Known as Bayou, the Rice application was created through an initiative funded by the Defense Advanced Research Projects Agency aimed at extracting knowledge from online source code repositories like GitHub. A paper on Bayou will be presented May 1 in Vancouver, British Columbia, at the Sixth International Conference on Learning Representations, a premier outlet for deep learning research. Users can try it out at askbayou.com.

Designing applications that can program computers is a long-sought grail of the branch of computer science called artificial intelligence (AI).

“People have tried for 60 years to build systems that can write code, but the problem is that these methods aren’t that good with ambiguity,” said Bayou co-creator Swarat Chaudhuri, associate professor of computer science at Rice. “You usually need to give a lot of details about what the target program does, and writing down these details can be as much work as just writing the code.”

“Bayou is a considerable improvement,” he said. “A developer can give Bayou a very small amount of information — just a few keywords or prompts, really — and Bayou will try to read the programmer’s mind and predict the program they want.”

Chaudhuri said Bayou trained itself by studying millions of lines of human-written Java code. “It’s basically studied everything on GitHub, and it draws on that to write its own code.”

Bayou co-creator Chris Jermaine, a professor of computer science who co-directs Rice’s Intelligent Software Systems Laboratory with Chaudhuri, said Bayou is particularly useful for synthesizing examples of code for specific software APIs.

“Programming today is very different than it was 30 or 40 years ago,” Jermaine said. “Computers today are in our pockets, on our wrists and in billions of home appliances, vehicles and other devices. The days when a programmer could write code from scratch are long gone.”

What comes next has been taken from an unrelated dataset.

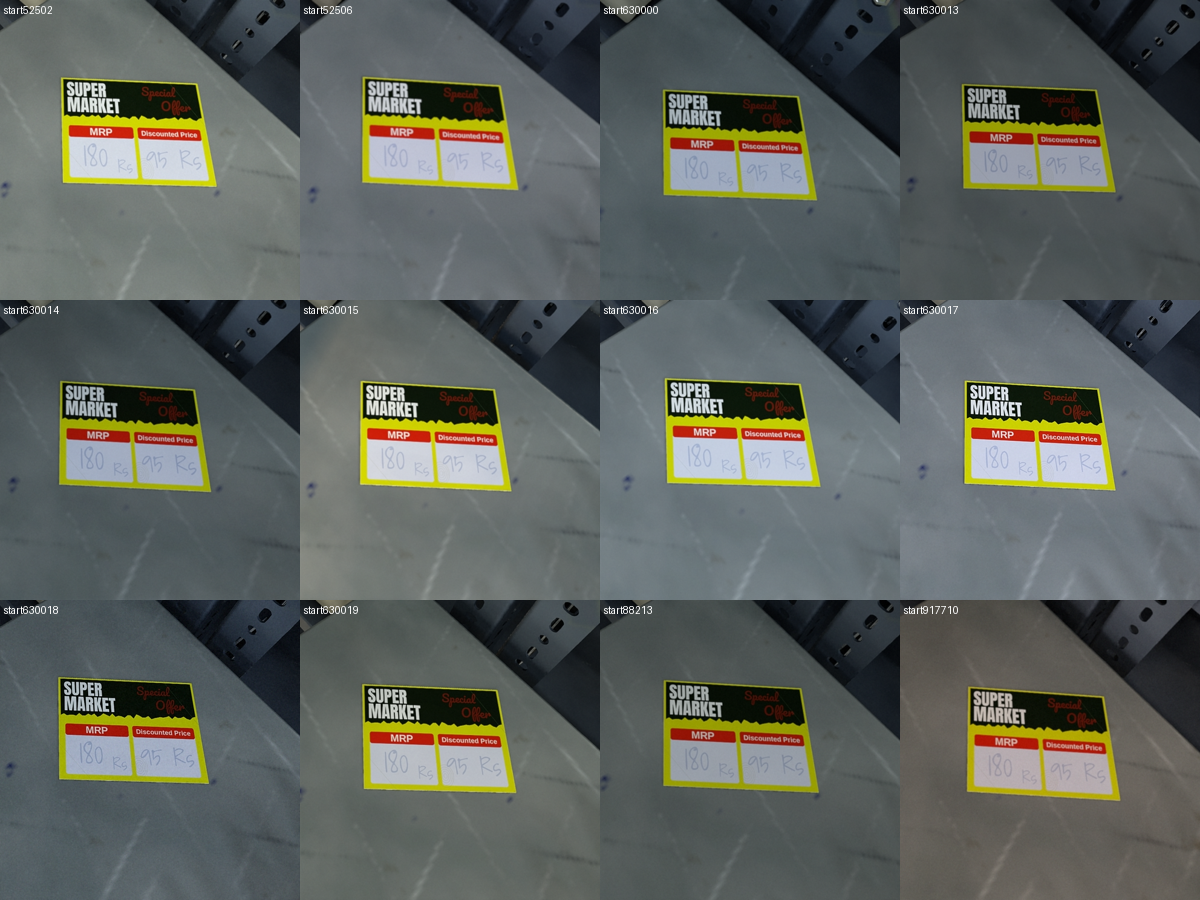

Bayou architect Vijay Murali, a research scientist at the lab, said, “Modern software development is all about APls. These are system-specific rules, tools, definitions and protocols that allow a piece of code to interact with a specific operating system, database, hardware platform or another software system. There are hundreds of APIs, and navigating them is very difficult for developers. They spend lots of time at question-answer sites like Stack Overflow asking other developers for help.”

Murali said developers can now begin asking some of those questions at Bayou, which will give an immediate answer.

“That immediate feedback could solve the problem right away, and if it doesn’t, Bayou’s example code should lead to a more informed question for their human peers,” Murali said. Jermaine said the team’s primary goal is to get developers to try to extend Bayou, which has been released under a permissive open-source license.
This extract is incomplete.